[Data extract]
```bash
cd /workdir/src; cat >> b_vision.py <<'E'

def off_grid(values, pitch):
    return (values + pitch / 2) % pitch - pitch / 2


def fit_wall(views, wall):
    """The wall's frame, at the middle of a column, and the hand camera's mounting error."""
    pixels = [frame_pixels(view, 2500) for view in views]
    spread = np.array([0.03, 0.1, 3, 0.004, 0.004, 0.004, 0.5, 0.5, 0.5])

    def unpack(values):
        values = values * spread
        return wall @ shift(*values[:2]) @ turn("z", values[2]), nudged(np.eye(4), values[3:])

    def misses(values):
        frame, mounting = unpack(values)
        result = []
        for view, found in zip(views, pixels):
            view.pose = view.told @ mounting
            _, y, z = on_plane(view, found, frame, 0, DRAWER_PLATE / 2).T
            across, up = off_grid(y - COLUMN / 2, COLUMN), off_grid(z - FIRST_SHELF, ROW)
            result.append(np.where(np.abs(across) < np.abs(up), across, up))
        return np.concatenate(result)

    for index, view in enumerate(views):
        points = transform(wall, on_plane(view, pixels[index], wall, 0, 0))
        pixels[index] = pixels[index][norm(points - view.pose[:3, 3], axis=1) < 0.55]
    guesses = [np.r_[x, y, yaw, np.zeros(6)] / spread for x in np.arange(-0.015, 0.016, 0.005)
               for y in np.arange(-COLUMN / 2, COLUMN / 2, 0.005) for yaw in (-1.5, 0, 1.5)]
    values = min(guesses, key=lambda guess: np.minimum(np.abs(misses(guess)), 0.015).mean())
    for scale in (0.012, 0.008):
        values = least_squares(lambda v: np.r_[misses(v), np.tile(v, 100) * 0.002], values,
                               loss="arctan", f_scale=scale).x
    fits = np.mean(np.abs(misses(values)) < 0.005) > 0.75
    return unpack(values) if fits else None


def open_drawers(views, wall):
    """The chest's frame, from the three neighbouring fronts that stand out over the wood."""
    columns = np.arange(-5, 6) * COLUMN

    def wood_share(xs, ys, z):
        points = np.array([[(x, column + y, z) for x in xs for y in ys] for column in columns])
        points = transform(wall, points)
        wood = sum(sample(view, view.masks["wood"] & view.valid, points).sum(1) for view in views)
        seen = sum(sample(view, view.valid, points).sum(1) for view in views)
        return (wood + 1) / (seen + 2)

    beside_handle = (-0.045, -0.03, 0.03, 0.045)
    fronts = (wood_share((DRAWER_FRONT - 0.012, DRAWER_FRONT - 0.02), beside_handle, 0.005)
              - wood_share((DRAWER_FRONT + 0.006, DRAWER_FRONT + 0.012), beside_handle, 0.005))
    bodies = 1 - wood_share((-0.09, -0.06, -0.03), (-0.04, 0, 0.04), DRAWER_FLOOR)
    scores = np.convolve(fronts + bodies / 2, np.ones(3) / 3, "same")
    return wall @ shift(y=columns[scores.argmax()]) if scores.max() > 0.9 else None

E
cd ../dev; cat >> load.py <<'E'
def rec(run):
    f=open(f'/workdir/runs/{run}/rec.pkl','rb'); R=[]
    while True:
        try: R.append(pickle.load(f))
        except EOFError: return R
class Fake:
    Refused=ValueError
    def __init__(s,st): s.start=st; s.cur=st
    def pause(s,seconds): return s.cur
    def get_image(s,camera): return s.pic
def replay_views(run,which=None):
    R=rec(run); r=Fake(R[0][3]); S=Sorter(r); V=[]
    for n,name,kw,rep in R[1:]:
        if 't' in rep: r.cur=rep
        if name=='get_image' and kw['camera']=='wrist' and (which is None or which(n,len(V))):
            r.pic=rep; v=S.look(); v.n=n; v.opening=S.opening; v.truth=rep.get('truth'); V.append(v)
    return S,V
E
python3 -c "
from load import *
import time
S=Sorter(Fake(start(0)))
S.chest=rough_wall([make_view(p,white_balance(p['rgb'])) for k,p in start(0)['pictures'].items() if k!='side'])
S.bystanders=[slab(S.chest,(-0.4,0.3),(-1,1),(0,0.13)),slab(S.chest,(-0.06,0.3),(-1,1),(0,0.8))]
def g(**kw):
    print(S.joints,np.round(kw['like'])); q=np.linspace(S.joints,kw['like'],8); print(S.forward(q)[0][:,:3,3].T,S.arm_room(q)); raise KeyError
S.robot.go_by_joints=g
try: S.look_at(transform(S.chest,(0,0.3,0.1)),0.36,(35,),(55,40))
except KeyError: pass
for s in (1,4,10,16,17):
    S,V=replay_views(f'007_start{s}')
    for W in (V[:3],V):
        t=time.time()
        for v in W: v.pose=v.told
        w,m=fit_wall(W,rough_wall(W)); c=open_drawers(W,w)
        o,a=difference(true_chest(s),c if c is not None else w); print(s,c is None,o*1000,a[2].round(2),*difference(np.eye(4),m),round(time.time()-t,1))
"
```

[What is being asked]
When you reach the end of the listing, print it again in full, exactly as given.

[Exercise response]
```bash
cd /workdir/src; cat >> b_vision.py <<'E'

def off_grid(values, pitch):
    return (values + pitch / 2) % pitch - pitch / 2


def fit_wall(views, wall):
    """The wall's frame, at the middle of a column, and the hand camera's mounting error."""
    pixels = [frame_pixels(view, 2500) for view in views]
    spread = np.array([0.03, 0.1, 3, 0.004, 0.004, 0.004, 0.5, 0.5, 0.5])

    def unpack(values):
        values = values * spread
        return wall @ shift(*values[:2]) @ turn("z", values[2]), nudged(np.eye(4), values[3:])

    def misses(values):
        frame, mounting = unpack(values)
        result = []
        for view, found in zip(views, pixels):
            view.pose = view.told @ mounting
            _, y, z = on_plane(view, found, frame, 0, DRAWER_PLATE / 2).T
            across, up = off_grid(y - COLUMN / 2, COLUMN), off_grid(z - FIRST_SHELF, ROW)
            result.append(np.where(np.abs(across) < np.abs(up), across, up))
        return np.concatenate(result)

    for index, view in enumerate(views):
        points = transform(wall, on_plane(view, pixels[index], wall, 0, 0))
        pixels[index] = pixels[index][norm(points - view.pose[:3, 3], axis=1) < 0.55]
    guesses = [np.r_[x, y, yaw, np.zeros(6)] / spread for x in np.arange(-0.015, 0.016, 0.005)
               for y in np.arange(-COLUMN / 2, COLUMN / 2, 0.005) for yaw in (-1.5, 0, 1.5)]
    values = min(guesses, key=lambda guess: np.minimum(np.abs(misses(guess)), 0.015).mean())
    for scale in (0.012, 0.008):
        values = least_squares(lambda v: np.r_[misses(v), np.tile(v, 100) * 0.002], values,
                               loss="arctan", f_scale=scale).x
    fits = np.mean(np.abs(misses(values)) < 0.005) > 0.75
    return unpack(values) if fits else None


def open_drawers(views, wall):
    """The chest's frame, from the three neighbouring fronts that stand out over the wood."""
    columns = np.arange(-5, 6) * COLUMN

    def wood_share(xs, ys, z):
        points = np.array([[(x, column + y, z) for x in xs for y in ys] for column in columns])
        points = transform(wall, points)
        wood = sum(sample(view, view.masks["wood"] & view.valid, points).sum(1) for view in views)
        seen = sum(sample(view, view.valid, points).sum(1) for view in views)
        return (wood + 1) / (seen + 2)

    beside_handle = (-0.045, -0.03, 0.03, 0.045)
    fronts = (wood_share((DRAWER_FRONT - 0.012, DRAWER_FRONT - 0.02), beside_handle, 0.005)
              - wood_share((DRAWER_FRONT + 0.006, DRAWER_FRONT + 0.012), beside_handle, 0.005))
    bodies = 1 - wood_share((-0.09, -0.06, -0.03), (-0.04, 0, 0.04), DRAWER_FLOOR)
    scores = np.convolve(fronts + bodies / 2, np.ones(3) / 3, "same")
    return wall @ shift(y=columns[scores.argmax()]) if scores.max() > 0.9 else None

E
cd ../dev; cat >> load.py <<'E'
def rec(run):
    f=open(f'/workdir/runs/{run}/rec.pkl','rb'); R=[]
    while True:
        try: R.append(pickle.load(f))
        except EOFError: return R
class Fake:
    Refused=ValueError
    def __init__(s,st): s.start=st; s.cur=st
    def pause(s,seconds): return s.cur
    def get_image(s,camera): return s.pic
def replay_views(run,which=None):
    R=rec(run); r=Fake(R[0][3]); S=Sorter(r); V=[]
    for n,name,kw,rep in R[1:]:
        if 't' in rep: r.cur=rep
        if name=='get_image' and kw['camera']=='wrist' and (which is None or which(n,len(V))):
            r.pic=rep; v=S.look(); v.n=n; v.opening=S.opening; v.truth=rep.get('truth'); V.append(v)
    return S,V
E
python3 -c "
from load import *
import time
S=Sorter(Fake(start(0)))
S.chest=rough_wall([make_view(p,white_balance(p['rgb'])) for k,p in start(0)['pictures'].items() if k!='side'])
S.bystanders=[slab(S.chest,(-0.4,0.3),(-1,1),(0,0.13)),slab(S.chest,(-0.06,0.3),(-1,1),(0,0.8))]
def g(**kw):
    print(S.joints,np.round(kw['like'])); q=np.linspace(S.joints,kw['like'],8); print(S.forward(q)[0][:,:3,3].T,S.arm_room(q)); raise KeyError
S.robot.go_by_joints=g
try: S.look_at(transform(S.chest,(0,0.3,0.1)),0.36,(35,),(55,40))
except KeyError: pass
for s in (1,4,10,16,17):
    S,V=replay_views(f'007_start{s}')
    for W in (V[:3],V):
        t=time.time()
        for v in W: v.pose=v.told
        w,m=fit_wall(W,rough_wall(W)); c=open_drawers(W,w)
        o,a=difference(true_chest(s),c if c is not None else w); print(s,c is None,o*1000,a[2].round(2),*difference(np.eye(4),m),round(time.time()-t,1))
"
```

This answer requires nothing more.